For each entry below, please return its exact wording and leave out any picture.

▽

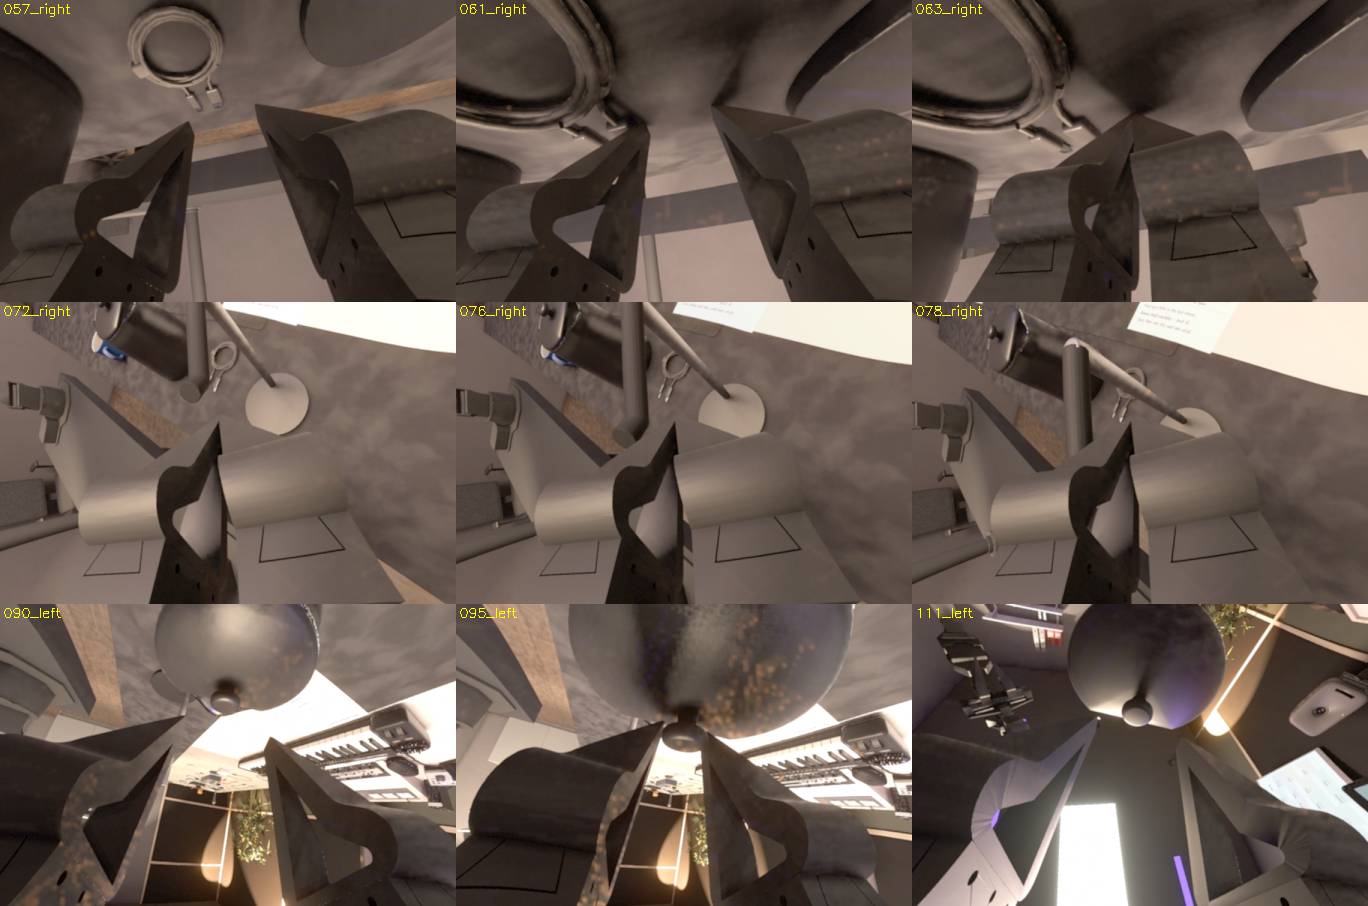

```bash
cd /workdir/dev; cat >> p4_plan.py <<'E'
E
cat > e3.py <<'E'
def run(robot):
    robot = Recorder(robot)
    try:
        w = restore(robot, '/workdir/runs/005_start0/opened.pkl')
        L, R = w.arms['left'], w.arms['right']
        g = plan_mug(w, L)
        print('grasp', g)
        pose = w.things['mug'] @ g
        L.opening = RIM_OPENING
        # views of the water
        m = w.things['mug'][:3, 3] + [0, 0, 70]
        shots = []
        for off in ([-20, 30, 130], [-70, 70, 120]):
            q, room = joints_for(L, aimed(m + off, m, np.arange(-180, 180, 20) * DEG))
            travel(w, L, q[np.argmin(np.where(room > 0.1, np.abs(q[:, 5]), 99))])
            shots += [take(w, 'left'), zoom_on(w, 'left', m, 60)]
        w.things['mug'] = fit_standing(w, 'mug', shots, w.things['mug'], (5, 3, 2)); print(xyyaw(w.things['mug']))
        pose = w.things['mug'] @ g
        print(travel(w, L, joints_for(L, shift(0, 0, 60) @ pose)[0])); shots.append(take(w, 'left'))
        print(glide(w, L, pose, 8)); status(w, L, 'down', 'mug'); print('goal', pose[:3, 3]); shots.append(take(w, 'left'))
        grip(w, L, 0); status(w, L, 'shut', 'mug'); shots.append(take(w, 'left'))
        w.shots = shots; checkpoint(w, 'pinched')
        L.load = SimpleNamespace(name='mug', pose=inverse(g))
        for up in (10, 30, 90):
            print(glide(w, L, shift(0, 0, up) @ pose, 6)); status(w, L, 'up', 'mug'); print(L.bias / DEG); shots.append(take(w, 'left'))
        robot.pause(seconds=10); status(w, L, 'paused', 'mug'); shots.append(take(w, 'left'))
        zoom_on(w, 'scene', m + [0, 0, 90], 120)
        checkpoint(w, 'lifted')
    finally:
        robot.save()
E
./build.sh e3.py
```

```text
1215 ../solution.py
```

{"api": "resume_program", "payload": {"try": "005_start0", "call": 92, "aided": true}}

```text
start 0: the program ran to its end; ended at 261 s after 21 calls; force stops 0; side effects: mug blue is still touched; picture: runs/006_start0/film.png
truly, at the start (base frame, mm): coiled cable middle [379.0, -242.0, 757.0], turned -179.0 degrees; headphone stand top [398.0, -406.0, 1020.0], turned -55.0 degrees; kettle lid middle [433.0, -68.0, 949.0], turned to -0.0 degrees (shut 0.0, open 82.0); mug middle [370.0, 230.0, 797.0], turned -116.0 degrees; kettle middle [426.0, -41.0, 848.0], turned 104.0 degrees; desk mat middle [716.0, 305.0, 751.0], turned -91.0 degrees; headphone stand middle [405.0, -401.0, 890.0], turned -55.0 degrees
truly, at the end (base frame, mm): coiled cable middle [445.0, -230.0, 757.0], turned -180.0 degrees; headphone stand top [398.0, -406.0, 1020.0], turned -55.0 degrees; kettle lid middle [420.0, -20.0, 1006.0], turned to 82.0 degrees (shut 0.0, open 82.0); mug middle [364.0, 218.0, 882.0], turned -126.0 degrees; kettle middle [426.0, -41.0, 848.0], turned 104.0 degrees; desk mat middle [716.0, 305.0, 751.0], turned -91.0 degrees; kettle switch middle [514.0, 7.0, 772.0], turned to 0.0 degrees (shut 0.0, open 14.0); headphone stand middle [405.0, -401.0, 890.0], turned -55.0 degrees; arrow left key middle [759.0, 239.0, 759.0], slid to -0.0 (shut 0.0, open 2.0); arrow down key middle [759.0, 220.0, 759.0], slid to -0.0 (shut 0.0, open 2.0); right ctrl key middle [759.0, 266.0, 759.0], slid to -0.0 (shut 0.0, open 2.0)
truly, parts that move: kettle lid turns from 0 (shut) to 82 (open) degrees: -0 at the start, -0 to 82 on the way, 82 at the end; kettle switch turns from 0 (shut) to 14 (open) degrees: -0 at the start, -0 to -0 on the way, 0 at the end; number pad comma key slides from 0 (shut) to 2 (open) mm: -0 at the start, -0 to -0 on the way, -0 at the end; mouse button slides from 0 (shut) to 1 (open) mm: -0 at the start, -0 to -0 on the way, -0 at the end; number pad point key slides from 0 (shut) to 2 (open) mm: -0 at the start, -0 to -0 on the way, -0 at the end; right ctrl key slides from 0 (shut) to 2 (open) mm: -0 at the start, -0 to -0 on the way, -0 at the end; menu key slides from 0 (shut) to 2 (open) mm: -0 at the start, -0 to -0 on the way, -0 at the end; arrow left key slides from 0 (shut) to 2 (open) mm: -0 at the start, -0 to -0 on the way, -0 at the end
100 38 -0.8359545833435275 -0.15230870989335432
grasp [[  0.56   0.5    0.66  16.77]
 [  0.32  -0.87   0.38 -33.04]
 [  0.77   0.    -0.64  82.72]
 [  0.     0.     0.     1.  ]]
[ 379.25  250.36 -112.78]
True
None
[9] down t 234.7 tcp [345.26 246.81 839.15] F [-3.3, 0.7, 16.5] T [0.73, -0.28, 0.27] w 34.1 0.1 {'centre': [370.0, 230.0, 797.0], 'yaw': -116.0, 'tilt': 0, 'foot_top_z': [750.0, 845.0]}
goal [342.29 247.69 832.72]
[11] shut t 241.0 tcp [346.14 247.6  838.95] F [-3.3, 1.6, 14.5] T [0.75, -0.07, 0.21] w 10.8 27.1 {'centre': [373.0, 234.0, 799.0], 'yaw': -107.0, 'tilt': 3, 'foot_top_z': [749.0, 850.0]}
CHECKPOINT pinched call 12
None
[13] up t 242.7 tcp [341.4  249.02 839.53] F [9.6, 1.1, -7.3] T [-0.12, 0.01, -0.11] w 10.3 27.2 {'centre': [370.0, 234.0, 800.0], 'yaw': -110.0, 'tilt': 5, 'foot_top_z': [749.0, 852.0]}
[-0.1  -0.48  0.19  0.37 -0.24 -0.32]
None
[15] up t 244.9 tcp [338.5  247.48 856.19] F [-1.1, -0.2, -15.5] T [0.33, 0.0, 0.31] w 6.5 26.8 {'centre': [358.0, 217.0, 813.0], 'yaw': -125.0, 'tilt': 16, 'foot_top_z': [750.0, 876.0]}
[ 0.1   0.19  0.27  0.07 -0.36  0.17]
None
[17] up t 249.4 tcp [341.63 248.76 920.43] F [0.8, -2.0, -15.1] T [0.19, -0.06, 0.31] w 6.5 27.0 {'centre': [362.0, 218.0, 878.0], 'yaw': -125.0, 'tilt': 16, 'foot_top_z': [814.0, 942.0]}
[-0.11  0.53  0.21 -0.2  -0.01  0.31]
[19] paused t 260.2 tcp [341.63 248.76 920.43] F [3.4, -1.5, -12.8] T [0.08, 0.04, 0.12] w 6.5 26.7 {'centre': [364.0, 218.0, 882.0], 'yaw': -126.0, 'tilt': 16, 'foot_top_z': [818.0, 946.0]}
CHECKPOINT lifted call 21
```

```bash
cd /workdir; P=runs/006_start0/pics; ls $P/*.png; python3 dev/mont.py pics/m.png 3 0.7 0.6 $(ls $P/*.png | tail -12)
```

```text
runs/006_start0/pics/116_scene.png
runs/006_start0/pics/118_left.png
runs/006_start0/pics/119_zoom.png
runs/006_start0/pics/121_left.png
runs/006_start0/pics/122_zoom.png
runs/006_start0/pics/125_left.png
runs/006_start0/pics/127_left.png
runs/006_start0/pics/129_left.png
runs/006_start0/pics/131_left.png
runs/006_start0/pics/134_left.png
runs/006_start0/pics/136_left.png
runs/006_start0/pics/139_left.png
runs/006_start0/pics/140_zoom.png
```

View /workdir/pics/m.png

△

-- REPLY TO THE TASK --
```bash
cd /workdir/dev; cat >> p4_plan.py <<'E'
E
cat > e3.py <<'E'
def run(robot):
    robot = Recorder(robot)
    try:
        w = restore(robot, '/workdir/runs/005_start0/opened.pkl')
        L, R = w.arms['left'], w.arms['right']
        g = plan_mug(w, L)
        print('grasp', g)
        pose = w.things['mug'] @ g
        L.opening = RIM_OPENING
        # views of the water
        m = w.things['mug'][:3, 3] + [0, 0, 70]
        shots = []
        for off in ([-20, 30, 130], [-70, 70, 120]):
            q, room = joints_for(L, aimed(m + off, m, np.arange(-180, 180, 20) * DEG))
            travel(w, L, q[np.argmin(np.where(room > 0.1, np.abs(q[:, 5]), 99))])
            shots += [take(w, 'left'), zoom_on(w, 'left', m, 60)]
        w.things['mug'] = fit_standing(w, 'mug', shots, w.things['mug'], (5, 3, 2)); print(xyyaw(w.things['mug']))
        pose = w.things['mug'] @ g
        print(travel(w, L, joints_for(L, shift(0, 0, 60) @ pose)[0])); shots.append(take(w, 'left'))
        print(glide(w, L, pose, 8)); status(w, L, 'down', 'mug'); print('goal', pose[:3, 3]); shots.append(take(w, 'left'))
        grip(w, L, 0); status(w, L, 'shut', 'mug'); shots.append(take(w, 'left'))
        w.shots = shots; checkpoint(w, 'pinched')
        L.load = SimpleNamespace(name='mug', pose=inverse(g))
        for up in (10, 30, 90):
            print(glide(w, L, shift(0, 0, up) @ pose, 6)); status(w, L, 'up', 'mug'); print(L.bias / DEG); shots.append(take(w, 'left'))
        robot.pause(seconds=10); status(w, L, 'paused', 'mug'); shots.append(take(w, 'left'))
        zoom_on(w, 'scene', m + [0, 0, 90], 120)
        checkpoint(w, 'lifted')
    finally:
        robot.save()
E
./build.sh e3.py
```

```text
1215 ../solution.py
```

{"api": "resume_program", "payload": {"try": "005_start0", "call": 92, "aided": true}}

```text
start 0: the program ran to its end; ended at 261 s after 21 calls; force stops 0; side effects: mug blue is still touched; picture: runs/006_start0/film.png
truly, at the start (base frame, mm): coiled cable middle [379.0, -242.0, 757.0], turned -179.0 degrees; headphone stand top [398.0, -406.0, 1020.0], turned -55.0 degrees; kettle lid middle [433.0, -68.0, 949.0], turned to -0.0 degrees (shut 0.0, open 82.0); mug middle [370.0, 230.0, 797.0], turned -116.0 degrees; kettle middle [426.0, -41.0, 848.0], turned 104.0 degrees; desk mat middle [716.0, 305.0, 751.0], turned -91.0 degrees; headphone stand middle [405.0, -401.0, 890.0], turned -55.0 degrees
truly, at the end (base frame, mm): coiled cable middle [445.0, -230.0, 757.0], turned -180.0 degrees; headphone stand top [398.0, -406.0, 1020.0], turned -55.0 degrees; kettle lid middle [420.0, -20.0, 1006.0], turned to 82.0 degrees (shut 0.0, open 82.0); mug middle [364.0, 218.0, 882.0], turned -126.0 degrees; kettle middle [426.0, -41.0, 848.0], turned 104.0 degrees; desk mat middle [716.0, 305.0, 751.0], turned -91.0 degrees; kettle switch middle [514.0, 7.0, 772.0], turned to 0.0 degrees (shut 0.0, open 14.0); headphone stand middle [405.0, -401.0, 890.0], turned -55.0 degrees; arrow left key middle [759.0, 239.0, 759.0], slid to -0.0 (shut 0.0, open 2.0); arrow down key middle [759.0, 220.0, 759.0], slid to -0.0 (shut 0.0, open 2.0); right ctrl key middle [759.0, 266.0, 759.0], slid to -0.0 (shut 0.0, open 2.0)
truly, parts that move: kettle lid turns from 0 (shut) to 82 (open) degrees: -0 at the start, -0 to 82 on the way, 82 at the end; kettle switch turns from 0 (shut) to 14 (open) degrees: -0 at the start, -0 to -0 on the way, 0 at the end; number pad comma key slides from 0 (shut) to 2 (open) mm: -0 at the start, -0 to -0 on the way, -0 at the end; mouse button slides from 0 (shut) to 1 (open) mm: -0 at the start, -0 to -0 on the way, -0 at the end; number pad point key slides from 0 (shut) to 2 (open) mm: -0 at the start, -0 to -0 on the way, -0 at the end; right ctrl key slides from 0 (shut) to 2 (open) mm: -0 at the start, -0 to -0 on the way, -0 at the end; menu key slides from 0 (shut) to 2 (open) mm: -0 at the start, -0 to -0 on the way, -0 at the end; arrow left key slides from 0 (shut) to 2 (open) mm: -0 at the start, -0 to -0 on the way, -0 at the end
100 38 -0.8359545833435275 -0.15230870989335432
grasp [[  0.56   0.5    0.66  16.77]
 [  0.32  -0.87   0.38 -33.04]
 [  0.77   0.    -0.64  82.72]
 [  0.     0.     0.     1.  ]]
[ 379.25  250.36 -112.78]
True
None
[9] down t 234.7 tcp [345.26 246.81 839.15] F [-3.3, 0.7, 16.5] T [0.73, -0.28, 0.27] w 34.1 0.1 {'centre': [370.0, 230.0, 797.0], 'yaw': -116.0, 'tilt': 0, 'foot_top_z': [750.0, 845.0]}
goal [342.29 247.69 832.72]
[11] shut t 241.0 tcp [346.14 247.6  838.95] F [-3.3, 1.6, 14.5] T [0.75, -0.07, 0.21] w 10.8 27.1 {'centre': [373.0, 234.0, 799.0], 'yaw': -107.0, 'tilt': 3, 'foot_top_z': [749.0, 850.0]}
CHECKPOINT pinched call 12
None
[13] up t 242.7 tcp [341.4  249.02 839.53] F [9.6, 1.1, -7.3] T [-0.12, 0.01, -0.11] w 10.3 27.2 {'centre': [370.0, 234.0, 800.0], 'yaw': -110.0, 'tilt': 5, 'foot_top_z': [749.0, 852.0]}
[-0.1  -0.48  0.19  0.37 -0.24 -0.32]
None
[15] up t 244.9 tcp [338.5  247.48 856.19] F [-1.1, -0.2, -15.5] T [0.33, 0.0, 0.31] w 6.5 26.8 {'centre': [358.0, 217.0, 813.0], 'yaw': -125.0, 'tilt': 16, 'foot_top_z': [750.0, 876.0]}
[ 0.1   0.19  0.27  0.07 -0.36  0.17]
None
[17] up t 249.4 tcp [341.63 248.76 920.43] F [0.8, -2.0, -15.1] T [0.19, -0.06, 0.31] w 6.5 27.0 {'centre': [362.0, 218.0, 878.0], 'yaw': -125.0, 'tilt': 16, 'foot_top_z': [814.0, 942.0]}
[-0.11  0.53  0.21 -0.2  -0.01  0.31]
[19] paused t 260.2 tcp [341.63 248.76 920.43] F [3.4, -1.5, -12.8] T [0.08, 0.04, 0.12] w 6.5 26.7 {'centre': [364.0, 218.0, 882.0], 'yaw': -126.0, 'tilt': 16, 'foot_top_z': [818.0, 946.0]}
CHECKPOINT lifted call 21
```

```bash
cd /workdir; P=runs/006_start0/pics; ls $P/*.png; python3 dev/mont.py pics/m.png 3 0.7 0.6 $(ls $P/*.png | tail -12)
```

```text
runs/006_start0/pics/116_scene.png
runs/006_start0/pics/118_left.png
runs/006_start0/pics/119_zoom.png
runs/006_start0/pics/121_left.png
runs/006_start0/pics/122_zoom.png
runs/006_start0/pics/125_left.png
runs/006_start0/pics/127_left.png
runs/006_start0/pics/129_left.png
runs/006_start0/pics/131_left.png
runs/006_start0/pics/134_left.png
runs/006_start0/pics/136_left.png
runs/006_start0/pics/139_left.png
runs/006_start0/pics/140_zoom.png
```

View /workdir/pics/m.png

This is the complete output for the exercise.